Lattice-like magnetic nozzles, made of ribs, flat in cross-section, oriented with edges to the hot spot.
Most of photons pass between the ribs and fly away. Those ones who hit the ribs, heat them, but as the ribs are wide in radial direction and thus massive, it allows to cool them with active cooling system down to appropriate temperature.
The plasma inside is held and pushed back by magnetic field, produced by the rib lattice.

The appropriate size is greater than for solid chamber/nozzle, but still very limited.

Another way is to place the hot spot far behind the ship, focus the plasma beam towards the ship, and let photons (and neutrons) just fly away without any structure around.
It's the Orion way.
In this case you can place the reaction zone at several kilometers to tens kilometers behind away from the ship. All waste heat stays behind.
So, you virtually have an immaterial chamber of many kilometer size, and just have to reflect the plasma beam with a magnetic trap.
This type engine combines exhaust speed of 1 000 up to 10 000 km/s (ISP 100 000 ... 1 000 000 s), normal acceleration, limited ship size, and limited requirements for the cooling system.
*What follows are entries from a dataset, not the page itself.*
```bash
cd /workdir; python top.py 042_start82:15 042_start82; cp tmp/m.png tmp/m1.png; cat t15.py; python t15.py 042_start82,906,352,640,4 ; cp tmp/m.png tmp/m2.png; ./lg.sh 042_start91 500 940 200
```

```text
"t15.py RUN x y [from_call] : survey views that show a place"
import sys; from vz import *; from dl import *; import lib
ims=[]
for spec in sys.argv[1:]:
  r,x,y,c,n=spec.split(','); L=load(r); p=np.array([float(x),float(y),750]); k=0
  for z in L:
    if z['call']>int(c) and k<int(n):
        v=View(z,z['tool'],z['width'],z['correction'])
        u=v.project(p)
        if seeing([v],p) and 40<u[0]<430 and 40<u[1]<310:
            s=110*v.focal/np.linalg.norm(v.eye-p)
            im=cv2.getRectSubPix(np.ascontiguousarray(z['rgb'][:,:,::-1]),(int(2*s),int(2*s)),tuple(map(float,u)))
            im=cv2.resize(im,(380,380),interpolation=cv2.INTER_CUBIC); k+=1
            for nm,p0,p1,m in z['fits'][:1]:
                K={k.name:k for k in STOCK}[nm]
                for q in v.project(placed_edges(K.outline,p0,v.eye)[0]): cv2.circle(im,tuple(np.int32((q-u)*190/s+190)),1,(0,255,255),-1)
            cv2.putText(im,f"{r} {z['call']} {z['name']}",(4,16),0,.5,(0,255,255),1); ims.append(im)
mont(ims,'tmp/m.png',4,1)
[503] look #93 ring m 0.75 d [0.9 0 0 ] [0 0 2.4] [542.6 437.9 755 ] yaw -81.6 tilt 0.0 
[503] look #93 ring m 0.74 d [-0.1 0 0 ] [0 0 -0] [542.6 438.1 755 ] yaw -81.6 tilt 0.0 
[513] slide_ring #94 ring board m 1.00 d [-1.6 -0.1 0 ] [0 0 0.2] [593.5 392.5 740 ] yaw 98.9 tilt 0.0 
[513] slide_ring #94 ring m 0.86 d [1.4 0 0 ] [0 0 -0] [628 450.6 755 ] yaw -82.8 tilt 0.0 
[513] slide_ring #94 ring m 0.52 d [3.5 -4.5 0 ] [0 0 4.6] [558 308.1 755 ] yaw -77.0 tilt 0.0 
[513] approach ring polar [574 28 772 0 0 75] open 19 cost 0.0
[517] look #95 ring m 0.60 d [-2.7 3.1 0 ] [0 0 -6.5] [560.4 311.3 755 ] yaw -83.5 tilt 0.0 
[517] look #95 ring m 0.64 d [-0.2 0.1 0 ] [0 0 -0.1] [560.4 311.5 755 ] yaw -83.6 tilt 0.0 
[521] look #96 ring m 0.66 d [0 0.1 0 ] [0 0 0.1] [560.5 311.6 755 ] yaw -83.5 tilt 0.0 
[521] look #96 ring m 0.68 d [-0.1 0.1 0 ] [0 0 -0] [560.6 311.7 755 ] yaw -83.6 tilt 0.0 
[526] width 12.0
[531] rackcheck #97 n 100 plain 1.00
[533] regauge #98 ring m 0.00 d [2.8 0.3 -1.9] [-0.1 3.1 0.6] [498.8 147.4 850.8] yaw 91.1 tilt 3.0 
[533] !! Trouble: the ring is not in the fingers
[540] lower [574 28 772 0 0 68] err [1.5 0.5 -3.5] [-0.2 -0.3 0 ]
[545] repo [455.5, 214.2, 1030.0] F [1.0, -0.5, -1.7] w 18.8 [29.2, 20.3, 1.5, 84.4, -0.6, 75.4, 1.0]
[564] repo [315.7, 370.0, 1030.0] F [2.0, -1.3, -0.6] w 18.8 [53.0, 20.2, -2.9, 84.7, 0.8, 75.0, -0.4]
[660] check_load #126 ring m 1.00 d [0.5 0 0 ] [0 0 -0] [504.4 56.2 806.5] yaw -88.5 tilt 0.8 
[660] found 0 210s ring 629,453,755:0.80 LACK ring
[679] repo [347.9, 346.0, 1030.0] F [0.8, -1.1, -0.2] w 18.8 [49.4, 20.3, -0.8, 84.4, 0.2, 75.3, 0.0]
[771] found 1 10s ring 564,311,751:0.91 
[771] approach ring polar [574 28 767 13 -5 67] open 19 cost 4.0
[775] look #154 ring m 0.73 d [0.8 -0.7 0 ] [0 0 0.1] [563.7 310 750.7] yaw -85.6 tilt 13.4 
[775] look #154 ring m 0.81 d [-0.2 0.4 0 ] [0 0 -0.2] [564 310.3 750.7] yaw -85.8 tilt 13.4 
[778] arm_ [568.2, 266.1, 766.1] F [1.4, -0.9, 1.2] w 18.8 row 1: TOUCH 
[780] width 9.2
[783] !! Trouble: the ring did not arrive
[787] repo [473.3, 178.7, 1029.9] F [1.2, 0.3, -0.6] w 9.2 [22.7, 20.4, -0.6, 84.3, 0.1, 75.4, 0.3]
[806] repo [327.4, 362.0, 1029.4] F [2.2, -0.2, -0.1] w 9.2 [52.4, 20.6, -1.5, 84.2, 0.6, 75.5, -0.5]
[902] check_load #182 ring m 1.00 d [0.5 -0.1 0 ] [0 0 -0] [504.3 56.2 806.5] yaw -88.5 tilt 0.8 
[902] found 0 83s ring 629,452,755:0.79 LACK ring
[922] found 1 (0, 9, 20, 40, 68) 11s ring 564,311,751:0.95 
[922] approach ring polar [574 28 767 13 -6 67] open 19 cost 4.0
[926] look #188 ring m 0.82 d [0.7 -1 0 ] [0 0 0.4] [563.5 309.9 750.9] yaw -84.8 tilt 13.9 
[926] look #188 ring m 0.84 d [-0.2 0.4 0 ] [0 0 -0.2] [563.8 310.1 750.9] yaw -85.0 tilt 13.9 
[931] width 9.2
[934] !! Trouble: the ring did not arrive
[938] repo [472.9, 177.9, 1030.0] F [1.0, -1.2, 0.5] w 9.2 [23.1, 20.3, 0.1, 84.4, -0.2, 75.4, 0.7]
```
At the same time the developed magnetic trap, equipped with expandable structure, can serve as a magnetic chute to slow down from interstellar speed to interplanetary without spending of fuel (catching the protons of solar wind of the destination star, using them to generate electricity in the trap, produce magnetic field, and reflect other protons of that solar wind to produce deceleration thrust), and then as electric chute to slow down from interplanetary speed to planetary, using the planetary magnetosphere.

Also, the magnetic nozzle can be used as a front shield, reflecting incoming protons and clouds of ionized dust, produced by X-ray beams, destroying meteoroids on the way.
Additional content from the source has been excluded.